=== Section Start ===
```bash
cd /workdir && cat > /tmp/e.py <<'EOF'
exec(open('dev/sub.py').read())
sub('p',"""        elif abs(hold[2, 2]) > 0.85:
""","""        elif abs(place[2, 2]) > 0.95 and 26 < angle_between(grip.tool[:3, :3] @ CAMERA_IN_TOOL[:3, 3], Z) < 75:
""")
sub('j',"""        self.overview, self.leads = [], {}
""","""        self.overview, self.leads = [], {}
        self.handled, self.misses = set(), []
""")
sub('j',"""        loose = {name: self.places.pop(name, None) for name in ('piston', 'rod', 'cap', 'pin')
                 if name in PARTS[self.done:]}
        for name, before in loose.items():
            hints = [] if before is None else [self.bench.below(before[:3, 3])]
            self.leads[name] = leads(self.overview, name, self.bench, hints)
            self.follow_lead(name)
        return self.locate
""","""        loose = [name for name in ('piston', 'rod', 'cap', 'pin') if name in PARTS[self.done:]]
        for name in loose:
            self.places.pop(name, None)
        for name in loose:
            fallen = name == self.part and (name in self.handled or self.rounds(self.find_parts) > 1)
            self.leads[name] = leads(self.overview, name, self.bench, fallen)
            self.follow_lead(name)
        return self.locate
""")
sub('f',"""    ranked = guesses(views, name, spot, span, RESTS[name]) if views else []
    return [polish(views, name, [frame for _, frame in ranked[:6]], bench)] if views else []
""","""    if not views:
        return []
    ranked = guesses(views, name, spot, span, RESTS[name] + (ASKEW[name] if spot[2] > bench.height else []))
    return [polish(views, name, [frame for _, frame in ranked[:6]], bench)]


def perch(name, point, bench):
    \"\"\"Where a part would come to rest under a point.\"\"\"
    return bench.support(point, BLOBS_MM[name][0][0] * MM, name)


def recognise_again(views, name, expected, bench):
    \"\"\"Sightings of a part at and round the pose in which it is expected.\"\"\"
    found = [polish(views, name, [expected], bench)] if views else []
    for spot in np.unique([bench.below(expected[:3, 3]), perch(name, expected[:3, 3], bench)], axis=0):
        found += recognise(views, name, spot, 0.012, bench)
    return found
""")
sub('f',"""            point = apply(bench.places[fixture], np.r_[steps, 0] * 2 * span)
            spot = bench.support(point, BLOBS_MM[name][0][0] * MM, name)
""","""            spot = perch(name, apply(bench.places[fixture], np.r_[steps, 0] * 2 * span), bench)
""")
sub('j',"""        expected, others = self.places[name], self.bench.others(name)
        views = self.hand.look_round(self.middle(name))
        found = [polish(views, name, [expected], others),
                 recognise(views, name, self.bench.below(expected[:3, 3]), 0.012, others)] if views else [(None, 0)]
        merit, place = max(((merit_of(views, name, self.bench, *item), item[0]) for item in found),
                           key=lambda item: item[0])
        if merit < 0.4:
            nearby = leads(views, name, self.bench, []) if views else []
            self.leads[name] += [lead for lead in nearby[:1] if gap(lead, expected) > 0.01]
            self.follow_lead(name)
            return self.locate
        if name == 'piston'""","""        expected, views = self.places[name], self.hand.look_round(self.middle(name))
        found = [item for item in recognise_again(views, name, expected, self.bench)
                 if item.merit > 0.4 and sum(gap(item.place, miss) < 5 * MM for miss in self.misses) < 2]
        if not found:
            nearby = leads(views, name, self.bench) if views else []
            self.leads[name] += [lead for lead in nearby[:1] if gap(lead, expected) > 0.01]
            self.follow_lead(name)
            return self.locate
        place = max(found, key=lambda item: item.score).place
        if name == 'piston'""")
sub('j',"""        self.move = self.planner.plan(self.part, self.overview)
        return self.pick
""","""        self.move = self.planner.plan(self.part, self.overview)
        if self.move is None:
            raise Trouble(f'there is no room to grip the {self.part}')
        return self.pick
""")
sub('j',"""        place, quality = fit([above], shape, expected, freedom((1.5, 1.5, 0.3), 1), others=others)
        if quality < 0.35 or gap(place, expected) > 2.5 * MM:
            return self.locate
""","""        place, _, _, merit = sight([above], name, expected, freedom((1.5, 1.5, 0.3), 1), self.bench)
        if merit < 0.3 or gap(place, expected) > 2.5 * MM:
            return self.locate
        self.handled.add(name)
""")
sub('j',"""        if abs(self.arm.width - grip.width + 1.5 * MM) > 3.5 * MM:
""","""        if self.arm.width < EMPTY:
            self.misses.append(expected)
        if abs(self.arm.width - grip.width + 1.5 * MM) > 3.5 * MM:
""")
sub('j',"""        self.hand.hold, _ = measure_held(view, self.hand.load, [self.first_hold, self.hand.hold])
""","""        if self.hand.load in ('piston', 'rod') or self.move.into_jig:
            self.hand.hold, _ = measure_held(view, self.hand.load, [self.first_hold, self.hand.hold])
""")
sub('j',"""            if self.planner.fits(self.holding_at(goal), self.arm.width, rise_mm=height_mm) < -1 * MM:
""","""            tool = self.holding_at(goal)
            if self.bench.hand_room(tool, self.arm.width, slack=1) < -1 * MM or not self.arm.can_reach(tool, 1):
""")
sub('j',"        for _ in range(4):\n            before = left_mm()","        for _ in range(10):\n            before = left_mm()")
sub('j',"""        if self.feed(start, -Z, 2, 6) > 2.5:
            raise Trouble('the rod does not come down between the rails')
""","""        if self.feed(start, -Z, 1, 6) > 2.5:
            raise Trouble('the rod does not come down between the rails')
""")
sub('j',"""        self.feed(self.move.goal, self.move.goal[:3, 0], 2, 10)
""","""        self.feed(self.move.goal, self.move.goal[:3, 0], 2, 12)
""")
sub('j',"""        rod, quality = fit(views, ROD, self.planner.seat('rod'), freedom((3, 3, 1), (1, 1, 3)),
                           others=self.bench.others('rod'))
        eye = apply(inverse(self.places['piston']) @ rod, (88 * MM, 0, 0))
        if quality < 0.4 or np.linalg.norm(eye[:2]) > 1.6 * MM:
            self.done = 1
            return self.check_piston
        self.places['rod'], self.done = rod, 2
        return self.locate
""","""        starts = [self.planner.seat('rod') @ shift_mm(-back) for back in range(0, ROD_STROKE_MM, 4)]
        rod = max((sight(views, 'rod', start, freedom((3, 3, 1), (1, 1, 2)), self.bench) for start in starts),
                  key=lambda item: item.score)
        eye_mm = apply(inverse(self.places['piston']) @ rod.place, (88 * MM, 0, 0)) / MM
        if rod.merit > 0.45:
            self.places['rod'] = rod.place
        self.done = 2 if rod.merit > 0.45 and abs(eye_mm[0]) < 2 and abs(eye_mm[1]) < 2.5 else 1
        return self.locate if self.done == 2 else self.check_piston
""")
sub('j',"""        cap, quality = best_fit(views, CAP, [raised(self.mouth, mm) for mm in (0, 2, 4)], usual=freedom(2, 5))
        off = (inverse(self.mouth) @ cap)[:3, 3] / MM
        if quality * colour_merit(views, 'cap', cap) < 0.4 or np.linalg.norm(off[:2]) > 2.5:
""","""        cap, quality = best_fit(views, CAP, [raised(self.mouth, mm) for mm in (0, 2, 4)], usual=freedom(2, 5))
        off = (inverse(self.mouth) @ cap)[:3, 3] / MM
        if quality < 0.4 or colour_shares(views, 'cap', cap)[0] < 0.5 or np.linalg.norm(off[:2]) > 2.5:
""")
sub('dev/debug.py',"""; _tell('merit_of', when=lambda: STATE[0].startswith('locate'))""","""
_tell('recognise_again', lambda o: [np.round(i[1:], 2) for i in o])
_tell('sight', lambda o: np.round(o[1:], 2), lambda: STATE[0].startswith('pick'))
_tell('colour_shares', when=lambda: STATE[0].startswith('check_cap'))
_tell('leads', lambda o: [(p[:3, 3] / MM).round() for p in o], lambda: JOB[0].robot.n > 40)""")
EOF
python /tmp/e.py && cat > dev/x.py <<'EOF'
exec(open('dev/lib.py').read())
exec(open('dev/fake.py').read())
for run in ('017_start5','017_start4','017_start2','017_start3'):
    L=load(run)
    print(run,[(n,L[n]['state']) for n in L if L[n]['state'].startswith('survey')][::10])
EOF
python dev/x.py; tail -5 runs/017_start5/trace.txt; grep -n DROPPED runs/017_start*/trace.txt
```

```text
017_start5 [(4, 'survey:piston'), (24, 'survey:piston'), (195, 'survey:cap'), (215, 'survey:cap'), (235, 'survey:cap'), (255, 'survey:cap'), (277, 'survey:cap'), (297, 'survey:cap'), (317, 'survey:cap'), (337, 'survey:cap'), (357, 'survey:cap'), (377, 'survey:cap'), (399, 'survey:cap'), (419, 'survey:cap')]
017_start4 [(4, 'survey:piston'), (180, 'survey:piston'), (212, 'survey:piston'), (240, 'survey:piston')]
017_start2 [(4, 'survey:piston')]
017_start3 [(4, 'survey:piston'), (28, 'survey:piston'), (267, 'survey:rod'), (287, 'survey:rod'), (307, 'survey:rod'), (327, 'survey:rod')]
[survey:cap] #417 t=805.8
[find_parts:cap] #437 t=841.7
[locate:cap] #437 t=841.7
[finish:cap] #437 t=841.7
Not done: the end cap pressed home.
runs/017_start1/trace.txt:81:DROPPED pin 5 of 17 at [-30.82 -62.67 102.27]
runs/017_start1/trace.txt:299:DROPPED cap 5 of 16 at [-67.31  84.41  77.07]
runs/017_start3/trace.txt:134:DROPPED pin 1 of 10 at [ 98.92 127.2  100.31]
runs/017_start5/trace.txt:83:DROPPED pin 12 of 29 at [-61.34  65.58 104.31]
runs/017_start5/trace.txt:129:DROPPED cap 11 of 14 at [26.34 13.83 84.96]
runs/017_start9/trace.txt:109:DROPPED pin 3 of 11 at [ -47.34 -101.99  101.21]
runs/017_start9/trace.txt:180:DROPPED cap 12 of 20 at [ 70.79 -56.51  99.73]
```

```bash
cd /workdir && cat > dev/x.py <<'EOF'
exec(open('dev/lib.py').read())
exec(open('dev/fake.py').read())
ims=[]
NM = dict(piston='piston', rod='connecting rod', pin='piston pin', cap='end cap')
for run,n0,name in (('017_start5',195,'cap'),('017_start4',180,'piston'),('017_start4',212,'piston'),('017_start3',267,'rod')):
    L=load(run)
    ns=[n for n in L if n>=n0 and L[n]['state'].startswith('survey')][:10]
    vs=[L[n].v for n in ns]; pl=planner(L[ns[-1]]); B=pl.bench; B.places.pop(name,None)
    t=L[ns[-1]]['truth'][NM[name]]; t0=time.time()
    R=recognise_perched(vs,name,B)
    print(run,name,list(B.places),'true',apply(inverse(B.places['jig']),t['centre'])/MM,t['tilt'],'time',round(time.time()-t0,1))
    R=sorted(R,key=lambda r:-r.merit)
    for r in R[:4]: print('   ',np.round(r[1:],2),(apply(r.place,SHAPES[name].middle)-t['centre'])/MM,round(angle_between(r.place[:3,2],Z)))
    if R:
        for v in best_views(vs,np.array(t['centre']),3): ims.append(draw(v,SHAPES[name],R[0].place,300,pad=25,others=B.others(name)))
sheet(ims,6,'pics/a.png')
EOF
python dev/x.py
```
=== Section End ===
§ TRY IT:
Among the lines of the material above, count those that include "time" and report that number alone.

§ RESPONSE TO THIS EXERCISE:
2